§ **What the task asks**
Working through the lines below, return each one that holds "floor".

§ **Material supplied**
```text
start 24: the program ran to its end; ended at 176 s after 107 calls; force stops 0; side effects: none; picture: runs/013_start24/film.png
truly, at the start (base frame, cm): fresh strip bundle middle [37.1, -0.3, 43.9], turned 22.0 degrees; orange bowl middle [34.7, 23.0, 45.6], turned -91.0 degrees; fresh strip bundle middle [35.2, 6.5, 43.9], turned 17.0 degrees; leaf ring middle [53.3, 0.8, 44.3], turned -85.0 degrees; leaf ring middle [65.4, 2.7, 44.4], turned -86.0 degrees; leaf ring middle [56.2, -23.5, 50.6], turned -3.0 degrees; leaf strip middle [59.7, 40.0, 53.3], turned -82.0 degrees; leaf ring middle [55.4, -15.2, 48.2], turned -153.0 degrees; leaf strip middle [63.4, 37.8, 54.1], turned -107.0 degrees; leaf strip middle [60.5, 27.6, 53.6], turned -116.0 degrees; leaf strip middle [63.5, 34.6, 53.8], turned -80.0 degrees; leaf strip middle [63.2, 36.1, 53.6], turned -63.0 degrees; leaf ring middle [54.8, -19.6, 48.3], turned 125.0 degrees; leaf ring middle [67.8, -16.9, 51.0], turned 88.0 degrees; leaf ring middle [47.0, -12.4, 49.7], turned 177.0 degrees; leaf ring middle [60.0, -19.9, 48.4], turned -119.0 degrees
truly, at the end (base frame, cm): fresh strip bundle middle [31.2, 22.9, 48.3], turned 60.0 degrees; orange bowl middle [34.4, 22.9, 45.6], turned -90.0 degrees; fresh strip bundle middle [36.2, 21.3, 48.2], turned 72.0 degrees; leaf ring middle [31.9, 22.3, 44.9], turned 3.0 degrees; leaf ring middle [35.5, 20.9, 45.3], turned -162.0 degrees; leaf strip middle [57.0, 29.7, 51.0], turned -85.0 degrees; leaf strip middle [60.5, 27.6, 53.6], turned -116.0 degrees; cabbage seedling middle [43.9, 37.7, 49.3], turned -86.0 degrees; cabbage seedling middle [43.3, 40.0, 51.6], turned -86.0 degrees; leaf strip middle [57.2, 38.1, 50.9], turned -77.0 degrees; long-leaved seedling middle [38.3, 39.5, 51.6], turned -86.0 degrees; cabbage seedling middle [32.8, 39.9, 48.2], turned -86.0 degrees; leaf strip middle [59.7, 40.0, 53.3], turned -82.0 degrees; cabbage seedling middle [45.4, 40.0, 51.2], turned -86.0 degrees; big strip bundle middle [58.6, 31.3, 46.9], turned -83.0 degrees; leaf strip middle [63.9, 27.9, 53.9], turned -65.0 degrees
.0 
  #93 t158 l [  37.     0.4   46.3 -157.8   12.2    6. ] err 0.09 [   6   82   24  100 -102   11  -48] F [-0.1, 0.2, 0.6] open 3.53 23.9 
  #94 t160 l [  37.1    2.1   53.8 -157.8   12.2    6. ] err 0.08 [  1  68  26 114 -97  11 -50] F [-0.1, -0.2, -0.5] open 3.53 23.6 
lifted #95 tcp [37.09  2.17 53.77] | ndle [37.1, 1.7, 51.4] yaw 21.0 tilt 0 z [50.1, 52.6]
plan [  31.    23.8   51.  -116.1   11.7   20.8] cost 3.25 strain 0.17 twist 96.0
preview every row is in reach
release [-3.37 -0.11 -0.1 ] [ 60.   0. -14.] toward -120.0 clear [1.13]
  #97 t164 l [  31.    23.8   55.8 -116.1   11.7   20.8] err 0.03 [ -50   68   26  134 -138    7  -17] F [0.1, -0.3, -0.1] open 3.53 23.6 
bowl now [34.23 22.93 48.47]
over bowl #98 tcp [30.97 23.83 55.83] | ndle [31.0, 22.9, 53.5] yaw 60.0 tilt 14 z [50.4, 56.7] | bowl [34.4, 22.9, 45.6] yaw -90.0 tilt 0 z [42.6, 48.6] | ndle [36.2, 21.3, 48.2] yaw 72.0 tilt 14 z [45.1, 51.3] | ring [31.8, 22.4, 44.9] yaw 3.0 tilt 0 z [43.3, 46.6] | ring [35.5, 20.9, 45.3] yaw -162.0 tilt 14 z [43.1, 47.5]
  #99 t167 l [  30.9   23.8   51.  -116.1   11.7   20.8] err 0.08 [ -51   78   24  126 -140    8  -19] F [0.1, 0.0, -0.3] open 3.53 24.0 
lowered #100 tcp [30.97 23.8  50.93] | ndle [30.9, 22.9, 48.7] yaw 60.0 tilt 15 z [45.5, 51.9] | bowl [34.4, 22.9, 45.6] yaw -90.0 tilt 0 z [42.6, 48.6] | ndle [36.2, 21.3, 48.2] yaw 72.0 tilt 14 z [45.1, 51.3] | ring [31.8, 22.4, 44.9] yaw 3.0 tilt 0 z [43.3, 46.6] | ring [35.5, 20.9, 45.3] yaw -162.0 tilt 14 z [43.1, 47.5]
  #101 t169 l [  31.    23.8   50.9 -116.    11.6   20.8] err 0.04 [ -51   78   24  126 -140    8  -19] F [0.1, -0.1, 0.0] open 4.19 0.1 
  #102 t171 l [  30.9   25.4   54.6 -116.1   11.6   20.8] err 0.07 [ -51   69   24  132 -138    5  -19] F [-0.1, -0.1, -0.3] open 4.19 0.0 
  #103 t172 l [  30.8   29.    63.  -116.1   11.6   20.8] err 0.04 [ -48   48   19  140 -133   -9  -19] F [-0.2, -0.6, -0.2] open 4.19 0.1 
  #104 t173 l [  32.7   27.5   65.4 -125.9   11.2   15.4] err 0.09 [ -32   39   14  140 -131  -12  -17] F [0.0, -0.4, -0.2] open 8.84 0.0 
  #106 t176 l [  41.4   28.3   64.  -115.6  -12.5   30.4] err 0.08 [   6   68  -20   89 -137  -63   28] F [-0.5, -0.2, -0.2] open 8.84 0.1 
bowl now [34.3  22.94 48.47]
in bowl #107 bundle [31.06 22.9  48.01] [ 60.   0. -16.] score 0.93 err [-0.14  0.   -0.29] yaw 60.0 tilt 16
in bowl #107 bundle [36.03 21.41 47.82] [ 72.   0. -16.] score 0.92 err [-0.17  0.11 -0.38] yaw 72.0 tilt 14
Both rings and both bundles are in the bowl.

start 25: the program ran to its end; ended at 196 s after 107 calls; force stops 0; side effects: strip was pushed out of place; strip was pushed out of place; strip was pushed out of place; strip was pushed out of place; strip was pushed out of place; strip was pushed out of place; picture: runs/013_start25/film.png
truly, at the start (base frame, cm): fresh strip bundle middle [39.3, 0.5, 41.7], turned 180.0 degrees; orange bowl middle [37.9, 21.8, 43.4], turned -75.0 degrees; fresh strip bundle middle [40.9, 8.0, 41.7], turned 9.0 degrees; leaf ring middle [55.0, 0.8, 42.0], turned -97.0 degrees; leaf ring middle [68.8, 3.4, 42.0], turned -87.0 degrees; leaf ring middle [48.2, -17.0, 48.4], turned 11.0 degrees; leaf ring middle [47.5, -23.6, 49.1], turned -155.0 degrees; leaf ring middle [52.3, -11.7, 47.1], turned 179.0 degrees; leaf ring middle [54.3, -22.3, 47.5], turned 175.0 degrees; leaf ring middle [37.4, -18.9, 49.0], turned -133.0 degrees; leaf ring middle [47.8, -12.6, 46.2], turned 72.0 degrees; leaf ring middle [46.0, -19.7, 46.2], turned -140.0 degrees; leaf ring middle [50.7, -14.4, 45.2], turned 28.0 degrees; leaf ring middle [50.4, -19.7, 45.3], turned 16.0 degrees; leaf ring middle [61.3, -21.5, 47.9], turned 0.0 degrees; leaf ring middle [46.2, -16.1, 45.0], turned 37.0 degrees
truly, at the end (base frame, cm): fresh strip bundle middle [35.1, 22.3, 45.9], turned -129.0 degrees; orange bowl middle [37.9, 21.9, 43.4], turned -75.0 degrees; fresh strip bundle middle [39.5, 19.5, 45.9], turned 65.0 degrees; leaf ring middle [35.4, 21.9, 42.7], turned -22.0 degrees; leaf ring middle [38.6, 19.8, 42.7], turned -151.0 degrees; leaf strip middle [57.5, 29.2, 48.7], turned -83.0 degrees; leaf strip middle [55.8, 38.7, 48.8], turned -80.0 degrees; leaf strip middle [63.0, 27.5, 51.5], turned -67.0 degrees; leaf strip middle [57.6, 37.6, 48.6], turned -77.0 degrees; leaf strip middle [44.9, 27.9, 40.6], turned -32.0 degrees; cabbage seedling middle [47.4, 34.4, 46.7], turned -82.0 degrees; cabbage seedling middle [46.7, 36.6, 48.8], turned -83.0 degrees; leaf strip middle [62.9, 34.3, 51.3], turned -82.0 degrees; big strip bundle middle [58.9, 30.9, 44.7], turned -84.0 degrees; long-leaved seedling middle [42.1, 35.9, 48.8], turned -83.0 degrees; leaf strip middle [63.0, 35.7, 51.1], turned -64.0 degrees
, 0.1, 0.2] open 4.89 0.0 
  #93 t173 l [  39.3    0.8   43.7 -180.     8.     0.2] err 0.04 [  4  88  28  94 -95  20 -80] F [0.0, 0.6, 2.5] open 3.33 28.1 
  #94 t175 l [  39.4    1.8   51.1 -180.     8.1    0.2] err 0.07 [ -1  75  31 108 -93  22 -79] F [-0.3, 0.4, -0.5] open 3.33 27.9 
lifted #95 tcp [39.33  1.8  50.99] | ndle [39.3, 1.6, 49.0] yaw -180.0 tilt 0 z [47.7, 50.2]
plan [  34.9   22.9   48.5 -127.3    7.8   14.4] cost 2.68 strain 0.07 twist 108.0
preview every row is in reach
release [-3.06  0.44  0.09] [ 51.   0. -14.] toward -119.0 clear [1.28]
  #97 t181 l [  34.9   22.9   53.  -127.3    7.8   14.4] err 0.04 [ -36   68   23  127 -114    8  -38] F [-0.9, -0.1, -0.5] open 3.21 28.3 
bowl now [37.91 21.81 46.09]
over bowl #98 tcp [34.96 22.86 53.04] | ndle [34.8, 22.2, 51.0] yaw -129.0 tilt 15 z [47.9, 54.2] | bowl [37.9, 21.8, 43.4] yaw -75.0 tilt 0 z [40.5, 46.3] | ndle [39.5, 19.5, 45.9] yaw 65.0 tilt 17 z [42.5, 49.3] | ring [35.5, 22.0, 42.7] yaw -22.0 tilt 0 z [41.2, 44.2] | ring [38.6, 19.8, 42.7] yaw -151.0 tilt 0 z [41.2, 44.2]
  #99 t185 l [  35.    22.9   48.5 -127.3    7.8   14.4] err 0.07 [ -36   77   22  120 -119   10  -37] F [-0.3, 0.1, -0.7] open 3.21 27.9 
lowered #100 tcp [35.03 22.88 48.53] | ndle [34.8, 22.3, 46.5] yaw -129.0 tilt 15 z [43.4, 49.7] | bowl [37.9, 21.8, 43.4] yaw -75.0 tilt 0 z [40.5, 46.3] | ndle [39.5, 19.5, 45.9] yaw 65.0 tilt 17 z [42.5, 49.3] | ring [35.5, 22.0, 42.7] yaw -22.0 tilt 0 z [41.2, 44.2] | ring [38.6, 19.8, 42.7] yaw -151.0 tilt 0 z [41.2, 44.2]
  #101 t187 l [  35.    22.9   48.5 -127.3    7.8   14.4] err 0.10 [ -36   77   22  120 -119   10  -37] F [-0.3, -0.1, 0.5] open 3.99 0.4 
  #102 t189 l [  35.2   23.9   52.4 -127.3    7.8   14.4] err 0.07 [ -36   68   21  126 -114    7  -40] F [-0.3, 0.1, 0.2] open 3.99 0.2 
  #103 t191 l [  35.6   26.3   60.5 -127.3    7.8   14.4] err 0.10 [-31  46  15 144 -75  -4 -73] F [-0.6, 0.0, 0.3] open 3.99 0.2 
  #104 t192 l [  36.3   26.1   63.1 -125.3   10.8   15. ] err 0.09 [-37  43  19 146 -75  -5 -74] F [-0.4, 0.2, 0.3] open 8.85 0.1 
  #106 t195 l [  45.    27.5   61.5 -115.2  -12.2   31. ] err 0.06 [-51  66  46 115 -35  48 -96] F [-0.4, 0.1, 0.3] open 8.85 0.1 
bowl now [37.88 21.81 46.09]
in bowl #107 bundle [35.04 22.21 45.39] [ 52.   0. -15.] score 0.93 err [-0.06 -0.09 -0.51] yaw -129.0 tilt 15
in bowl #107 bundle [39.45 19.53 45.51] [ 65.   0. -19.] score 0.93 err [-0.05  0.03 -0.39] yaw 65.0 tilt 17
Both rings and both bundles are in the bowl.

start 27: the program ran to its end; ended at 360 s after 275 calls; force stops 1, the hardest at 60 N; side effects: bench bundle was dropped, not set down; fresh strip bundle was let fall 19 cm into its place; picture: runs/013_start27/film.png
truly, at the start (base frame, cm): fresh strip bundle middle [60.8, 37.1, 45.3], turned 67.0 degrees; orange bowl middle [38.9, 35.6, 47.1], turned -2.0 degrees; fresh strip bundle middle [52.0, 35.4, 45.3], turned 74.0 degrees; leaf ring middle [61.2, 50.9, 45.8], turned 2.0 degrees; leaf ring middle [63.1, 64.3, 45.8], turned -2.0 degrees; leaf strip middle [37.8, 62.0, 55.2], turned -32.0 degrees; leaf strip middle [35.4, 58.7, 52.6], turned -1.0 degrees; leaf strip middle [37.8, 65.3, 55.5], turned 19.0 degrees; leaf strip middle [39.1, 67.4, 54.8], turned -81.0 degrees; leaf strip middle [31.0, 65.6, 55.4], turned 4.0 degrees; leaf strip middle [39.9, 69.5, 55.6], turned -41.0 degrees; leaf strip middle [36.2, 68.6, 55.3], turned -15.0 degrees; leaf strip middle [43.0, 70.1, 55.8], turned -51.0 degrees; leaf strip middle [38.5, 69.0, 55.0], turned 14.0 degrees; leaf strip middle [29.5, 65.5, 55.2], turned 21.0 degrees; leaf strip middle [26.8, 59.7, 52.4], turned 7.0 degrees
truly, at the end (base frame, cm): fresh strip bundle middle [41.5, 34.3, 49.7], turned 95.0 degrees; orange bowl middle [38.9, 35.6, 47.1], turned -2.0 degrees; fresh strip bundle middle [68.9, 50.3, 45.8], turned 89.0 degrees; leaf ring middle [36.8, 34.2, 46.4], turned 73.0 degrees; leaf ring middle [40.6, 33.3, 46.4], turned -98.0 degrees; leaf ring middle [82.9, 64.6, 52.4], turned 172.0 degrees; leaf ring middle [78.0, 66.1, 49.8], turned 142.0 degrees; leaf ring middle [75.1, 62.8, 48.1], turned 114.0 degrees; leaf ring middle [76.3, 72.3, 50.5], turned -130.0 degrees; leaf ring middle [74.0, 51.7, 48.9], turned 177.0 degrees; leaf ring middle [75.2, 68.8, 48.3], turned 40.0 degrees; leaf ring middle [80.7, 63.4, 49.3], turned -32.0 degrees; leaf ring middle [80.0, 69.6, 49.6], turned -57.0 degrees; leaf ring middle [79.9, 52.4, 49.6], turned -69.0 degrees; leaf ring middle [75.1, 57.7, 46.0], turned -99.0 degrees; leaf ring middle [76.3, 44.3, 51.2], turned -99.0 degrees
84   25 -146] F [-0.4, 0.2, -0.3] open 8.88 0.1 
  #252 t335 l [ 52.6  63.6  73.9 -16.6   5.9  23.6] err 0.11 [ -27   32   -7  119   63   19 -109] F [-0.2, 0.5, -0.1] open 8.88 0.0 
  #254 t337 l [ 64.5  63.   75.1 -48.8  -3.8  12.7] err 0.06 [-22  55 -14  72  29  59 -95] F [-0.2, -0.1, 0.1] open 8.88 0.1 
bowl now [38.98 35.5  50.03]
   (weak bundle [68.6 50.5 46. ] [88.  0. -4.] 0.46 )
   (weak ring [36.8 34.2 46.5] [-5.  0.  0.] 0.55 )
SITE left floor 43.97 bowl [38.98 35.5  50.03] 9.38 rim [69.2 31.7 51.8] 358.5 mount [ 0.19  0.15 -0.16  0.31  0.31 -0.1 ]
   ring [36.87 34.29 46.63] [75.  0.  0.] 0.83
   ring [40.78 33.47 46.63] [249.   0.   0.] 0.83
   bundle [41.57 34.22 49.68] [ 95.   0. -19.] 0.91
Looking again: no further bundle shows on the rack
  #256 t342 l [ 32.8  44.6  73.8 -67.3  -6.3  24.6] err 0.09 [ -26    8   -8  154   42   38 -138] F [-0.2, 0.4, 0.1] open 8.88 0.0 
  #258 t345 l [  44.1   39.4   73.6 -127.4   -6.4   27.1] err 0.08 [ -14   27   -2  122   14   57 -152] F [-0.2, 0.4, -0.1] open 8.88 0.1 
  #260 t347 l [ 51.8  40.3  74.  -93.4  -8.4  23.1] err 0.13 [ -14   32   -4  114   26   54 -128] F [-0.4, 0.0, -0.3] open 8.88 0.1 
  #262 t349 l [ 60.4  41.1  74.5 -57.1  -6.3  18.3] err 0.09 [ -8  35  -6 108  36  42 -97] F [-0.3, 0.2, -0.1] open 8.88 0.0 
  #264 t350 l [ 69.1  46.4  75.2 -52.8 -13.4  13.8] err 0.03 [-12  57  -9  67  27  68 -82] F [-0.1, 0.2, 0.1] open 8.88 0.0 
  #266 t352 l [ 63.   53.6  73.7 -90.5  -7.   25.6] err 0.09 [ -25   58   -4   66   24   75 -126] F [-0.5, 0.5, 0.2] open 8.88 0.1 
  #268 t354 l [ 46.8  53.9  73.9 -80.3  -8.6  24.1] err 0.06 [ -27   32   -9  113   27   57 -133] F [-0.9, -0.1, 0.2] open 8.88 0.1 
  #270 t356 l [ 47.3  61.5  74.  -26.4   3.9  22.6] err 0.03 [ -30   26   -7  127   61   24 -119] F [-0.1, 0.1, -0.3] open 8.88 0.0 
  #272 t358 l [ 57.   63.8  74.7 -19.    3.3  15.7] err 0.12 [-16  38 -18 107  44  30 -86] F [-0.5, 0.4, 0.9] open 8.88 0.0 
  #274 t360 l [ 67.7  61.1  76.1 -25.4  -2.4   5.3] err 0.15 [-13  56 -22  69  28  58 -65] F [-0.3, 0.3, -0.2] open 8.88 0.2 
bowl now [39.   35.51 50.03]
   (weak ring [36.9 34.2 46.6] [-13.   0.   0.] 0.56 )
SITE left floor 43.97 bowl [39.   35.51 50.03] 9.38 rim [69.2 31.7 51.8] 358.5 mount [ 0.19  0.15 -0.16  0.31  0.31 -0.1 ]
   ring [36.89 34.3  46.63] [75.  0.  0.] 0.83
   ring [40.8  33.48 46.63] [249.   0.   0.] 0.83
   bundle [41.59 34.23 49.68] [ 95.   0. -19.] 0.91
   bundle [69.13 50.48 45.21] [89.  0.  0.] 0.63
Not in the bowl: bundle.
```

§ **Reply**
SITE left floor 43.97 bowl [38.98 35.5  50.03] 9.38 rim [69.2 31.7 51.8] 358.5 mount [ 0.19  0.15 -0.16  0.31  0.31 -0.1 ]
SITE left floor 43.97 bowl [39.   35.51 50.03] 9.38 rim [69.2 31.7 51.8] 358.5 mount [ 0.19  0.15 -0.16  0.31  0.31 -0.1 ]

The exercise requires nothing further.